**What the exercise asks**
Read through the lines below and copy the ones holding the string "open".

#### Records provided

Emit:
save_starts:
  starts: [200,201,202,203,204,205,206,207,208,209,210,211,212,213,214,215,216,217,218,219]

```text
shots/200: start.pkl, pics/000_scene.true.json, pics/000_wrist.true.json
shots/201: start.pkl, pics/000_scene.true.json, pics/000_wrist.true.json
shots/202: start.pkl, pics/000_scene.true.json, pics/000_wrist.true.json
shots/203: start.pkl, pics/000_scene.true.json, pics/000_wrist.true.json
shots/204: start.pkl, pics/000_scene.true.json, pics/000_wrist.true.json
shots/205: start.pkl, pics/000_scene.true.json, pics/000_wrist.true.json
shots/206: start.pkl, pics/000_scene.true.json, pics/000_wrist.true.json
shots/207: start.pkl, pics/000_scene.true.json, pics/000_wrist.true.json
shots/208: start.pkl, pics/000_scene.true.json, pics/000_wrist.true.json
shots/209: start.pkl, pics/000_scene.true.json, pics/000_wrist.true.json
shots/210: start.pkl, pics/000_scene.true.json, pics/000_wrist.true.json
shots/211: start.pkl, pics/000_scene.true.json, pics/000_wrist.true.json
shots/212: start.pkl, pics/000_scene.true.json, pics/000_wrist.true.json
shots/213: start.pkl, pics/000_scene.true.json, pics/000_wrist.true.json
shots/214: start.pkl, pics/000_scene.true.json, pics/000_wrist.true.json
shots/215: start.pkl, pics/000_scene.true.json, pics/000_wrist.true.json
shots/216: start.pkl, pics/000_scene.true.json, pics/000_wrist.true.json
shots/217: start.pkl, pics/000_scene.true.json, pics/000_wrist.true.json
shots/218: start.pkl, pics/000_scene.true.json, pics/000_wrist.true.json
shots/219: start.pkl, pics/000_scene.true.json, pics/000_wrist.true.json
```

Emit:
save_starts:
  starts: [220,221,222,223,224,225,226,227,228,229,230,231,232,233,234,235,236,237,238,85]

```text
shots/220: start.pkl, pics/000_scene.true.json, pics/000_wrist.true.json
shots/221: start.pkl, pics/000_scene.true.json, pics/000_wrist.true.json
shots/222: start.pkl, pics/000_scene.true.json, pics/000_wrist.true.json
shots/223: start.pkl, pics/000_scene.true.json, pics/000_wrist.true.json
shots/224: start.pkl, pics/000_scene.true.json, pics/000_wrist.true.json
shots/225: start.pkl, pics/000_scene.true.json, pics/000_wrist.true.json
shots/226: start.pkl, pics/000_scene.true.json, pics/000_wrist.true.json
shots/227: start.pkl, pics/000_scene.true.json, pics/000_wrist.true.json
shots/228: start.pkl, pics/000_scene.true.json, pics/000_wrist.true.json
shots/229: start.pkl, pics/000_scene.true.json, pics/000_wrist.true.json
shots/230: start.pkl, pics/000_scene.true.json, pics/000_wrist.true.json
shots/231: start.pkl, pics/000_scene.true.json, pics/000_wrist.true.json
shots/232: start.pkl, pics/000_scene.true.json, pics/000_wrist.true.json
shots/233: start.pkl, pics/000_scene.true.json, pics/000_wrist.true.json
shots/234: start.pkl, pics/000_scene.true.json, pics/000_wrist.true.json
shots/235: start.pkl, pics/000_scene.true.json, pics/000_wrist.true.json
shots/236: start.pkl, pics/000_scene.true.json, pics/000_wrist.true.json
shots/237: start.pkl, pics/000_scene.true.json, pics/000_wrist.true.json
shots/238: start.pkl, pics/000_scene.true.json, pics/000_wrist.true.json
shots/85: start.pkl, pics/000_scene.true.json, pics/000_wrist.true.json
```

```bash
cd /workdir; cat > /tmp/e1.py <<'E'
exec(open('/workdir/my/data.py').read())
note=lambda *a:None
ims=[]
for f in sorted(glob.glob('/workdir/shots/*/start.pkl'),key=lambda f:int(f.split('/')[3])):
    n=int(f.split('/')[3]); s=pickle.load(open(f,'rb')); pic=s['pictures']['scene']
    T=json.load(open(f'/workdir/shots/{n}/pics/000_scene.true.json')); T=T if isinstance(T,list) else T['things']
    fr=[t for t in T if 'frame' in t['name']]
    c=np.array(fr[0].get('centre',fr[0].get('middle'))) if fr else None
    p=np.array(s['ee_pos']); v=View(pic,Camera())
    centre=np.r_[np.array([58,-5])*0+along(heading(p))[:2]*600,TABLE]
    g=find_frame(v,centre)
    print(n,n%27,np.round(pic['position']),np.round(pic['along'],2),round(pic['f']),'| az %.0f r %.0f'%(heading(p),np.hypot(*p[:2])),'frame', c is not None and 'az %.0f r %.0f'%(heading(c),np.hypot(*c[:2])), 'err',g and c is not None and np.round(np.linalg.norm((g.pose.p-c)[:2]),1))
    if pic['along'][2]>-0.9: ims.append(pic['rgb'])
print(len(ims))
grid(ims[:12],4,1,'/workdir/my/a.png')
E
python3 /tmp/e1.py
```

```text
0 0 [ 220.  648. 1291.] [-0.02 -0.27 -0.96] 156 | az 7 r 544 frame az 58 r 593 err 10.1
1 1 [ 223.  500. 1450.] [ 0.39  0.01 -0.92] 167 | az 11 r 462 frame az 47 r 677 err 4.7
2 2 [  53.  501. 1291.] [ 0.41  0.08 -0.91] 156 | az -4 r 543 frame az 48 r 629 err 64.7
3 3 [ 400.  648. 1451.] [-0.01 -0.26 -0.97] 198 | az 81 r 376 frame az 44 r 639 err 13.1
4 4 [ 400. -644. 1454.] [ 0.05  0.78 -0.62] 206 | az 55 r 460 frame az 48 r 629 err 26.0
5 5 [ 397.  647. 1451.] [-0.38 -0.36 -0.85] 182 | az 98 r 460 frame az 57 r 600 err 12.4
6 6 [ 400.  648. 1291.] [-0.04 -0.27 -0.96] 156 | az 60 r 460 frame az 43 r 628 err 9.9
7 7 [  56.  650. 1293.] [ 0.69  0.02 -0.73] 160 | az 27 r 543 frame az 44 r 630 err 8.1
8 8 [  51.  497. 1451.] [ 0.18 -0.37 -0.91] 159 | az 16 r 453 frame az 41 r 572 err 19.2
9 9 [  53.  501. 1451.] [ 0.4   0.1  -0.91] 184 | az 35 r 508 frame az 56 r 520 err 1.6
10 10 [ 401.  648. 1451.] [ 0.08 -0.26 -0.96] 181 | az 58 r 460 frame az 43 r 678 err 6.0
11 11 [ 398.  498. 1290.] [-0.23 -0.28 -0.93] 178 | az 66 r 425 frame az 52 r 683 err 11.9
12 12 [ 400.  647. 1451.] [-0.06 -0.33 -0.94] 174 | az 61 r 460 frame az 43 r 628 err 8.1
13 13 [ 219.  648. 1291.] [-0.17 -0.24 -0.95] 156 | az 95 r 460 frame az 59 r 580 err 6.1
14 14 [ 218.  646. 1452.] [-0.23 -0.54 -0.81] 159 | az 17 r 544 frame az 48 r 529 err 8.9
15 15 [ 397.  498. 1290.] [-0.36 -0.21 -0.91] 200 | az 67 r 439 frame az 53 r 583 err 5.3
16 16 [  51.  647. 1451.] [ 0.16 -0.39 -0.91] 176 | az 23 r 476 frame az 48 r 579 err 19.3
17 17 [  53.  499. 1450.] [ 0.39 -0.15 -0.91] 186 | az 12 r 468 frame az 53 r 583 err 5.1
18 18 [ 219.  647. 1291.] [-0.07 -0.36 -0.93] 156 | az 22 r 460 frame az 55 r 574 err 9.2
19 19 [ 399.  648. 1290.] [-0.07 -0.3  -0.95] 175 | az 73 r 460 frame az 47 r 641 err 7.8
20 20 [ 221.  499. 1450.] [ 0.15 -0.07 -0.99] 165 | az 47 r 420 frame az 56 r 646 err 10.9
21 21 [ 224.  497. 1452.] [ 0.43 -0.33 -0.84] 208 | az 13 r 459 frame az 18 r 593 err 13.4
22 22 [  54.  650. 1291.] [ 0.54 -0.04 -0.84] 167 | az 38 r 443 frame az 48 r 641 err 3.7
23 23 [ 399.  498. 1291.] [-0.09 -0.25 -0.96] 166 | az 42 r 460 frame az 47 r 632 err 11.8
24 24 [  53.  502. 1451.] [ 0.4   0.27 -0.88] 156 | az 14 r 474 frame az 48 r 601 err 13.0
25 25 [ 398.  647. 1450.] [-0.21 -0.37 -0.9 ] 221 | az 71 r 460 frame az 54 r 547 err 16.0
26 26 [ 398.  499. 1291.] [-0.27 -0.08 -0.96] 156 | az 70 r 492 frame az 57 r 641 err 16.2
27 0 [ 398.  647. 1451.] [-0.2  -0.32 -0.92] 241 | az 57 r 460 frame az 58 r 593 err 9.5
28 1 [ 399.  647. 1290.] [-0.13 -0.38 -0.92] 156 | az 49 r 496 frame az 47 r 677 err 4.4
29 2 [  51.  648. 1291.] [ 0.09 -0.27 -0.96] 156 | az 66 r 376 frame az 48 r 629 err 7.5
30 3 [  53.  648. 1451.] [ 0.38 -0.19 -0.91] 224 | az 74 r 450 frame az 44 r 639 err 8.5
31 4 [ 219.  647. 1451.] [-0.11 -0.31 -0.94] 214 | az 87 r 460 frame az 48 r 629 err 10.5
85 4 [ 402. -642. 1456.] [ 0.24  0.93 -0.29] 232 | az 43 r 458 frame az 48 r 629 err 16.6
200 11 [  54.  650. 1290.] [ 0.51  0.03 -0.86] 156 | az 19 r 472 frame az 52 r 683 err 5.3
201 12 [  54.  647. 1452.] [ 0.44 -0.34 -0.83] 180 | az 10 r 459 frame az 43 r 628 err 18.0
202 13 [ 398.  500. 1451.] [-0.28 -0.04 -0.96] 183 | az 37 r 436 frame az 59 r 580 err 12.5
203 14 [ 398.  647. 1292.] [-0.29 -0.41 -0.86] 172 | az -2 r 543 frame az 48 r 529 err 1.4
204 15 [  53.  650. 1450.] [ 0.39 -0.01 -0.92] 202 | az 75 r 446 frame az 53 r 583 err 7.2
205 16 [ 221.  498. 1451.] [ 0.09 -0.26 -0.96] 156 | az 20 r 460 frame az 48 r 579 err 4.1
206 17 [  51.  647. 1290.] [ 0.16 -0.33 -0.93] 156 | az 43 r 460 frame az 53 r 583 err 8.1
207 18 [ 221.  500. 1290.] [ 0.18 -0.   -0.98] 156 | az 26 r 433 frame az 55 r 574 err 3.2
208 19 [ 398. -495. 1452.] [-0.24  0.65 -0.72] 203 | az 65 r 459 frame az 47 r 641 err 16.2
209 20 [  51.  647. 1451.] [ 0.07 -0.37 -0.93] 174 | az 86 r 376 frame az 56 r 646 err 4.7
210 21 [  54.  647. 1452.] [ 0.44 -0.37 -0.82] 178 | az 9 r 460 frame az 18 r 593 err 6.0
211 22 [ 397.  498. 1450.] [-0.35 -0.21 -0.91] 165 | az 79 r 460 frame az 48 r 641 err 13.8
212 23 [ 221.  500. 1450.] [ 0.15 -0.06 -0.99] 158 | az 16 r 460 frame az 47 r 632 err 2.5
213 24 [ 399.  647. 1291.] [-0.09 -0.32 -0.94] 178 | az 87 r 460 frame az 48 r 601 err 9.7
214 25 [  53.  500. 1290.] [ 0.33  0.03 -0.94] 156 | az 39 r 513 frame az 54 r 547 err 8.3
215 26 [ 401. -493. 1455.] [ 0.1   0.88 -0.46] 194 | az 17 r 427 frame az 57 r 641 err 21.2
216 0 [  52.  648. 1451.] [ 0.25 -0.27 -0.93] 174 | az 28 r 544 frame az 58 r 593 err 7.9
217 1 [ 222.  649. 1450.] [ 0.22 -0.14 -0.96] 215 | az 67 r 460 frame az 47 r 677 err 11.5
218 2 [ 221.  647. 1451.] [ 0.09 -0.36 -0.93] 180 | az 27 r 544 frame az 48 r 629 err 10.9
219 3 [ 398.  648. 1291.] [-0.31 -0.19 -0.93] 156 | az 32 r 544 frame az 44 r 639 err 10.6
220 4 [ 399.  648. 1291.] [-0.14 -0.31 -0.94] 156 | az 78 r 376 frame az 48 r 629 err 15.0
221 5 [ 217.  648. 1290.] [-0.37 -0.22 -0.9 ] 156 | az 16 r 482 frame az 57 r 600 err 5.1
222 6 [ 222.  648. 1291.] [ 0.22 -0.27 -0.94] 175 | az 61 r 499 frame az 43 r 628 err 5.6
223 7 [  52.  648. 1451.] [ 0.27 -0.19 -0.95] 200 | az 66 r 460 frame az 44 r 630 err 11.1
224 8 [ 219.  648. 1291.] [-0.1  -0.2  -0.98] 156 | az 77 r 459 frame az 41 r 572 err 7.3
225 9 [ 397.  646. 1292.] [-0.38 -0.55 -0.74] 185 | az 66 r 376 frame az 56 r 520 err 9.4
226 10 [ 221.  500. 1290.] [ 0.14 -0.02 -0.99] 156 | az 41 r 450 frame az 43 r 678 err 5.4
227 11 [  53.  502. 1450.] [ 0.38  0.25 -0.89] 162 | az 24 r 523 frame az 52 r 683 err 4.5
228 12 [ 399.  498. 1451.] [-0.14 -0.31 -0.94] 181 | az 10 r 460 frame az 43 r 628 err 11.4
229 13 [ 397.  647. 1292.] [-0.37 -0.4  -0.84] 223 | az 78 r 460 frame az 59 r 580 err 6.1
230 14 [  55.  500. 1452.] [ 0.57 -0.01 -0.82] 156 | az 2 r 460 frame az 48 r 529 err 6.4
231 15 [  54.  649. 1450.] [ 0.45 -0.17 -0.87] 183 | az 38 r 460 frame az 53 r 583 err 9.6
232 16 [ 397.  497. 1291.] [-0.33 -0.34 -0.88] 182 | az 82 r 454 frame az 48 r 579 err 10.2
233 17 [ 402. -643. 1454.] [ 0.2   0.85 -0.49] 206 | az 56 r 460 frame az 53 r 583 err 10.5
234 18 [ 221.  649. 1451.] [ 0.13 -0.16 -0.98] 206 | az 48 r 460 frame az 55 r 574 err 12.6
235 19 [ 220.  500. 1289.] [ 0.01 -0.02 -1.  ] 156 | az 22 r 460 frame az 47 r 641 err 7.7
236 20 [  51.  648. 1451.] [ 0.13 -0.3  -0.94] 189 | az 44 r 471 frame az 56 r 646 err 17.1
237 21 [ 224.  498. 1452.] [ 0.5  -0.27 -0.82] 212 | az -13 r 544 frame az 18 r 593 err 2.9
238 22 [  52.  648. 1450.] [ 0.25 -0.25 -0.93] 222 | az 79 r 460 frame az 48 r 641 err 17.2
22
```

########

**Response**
exec(open('/workdir/my/data.py').read())
    n=int(f.split('/')[3]); s=pickle.load(open(f,'rb')); pic=s['pictures']['scene']
    T=json.load(open(f'/workdir/shots/{n}/pics/000_scene.true.json')); T=T if isinstance(T,list) else T['things']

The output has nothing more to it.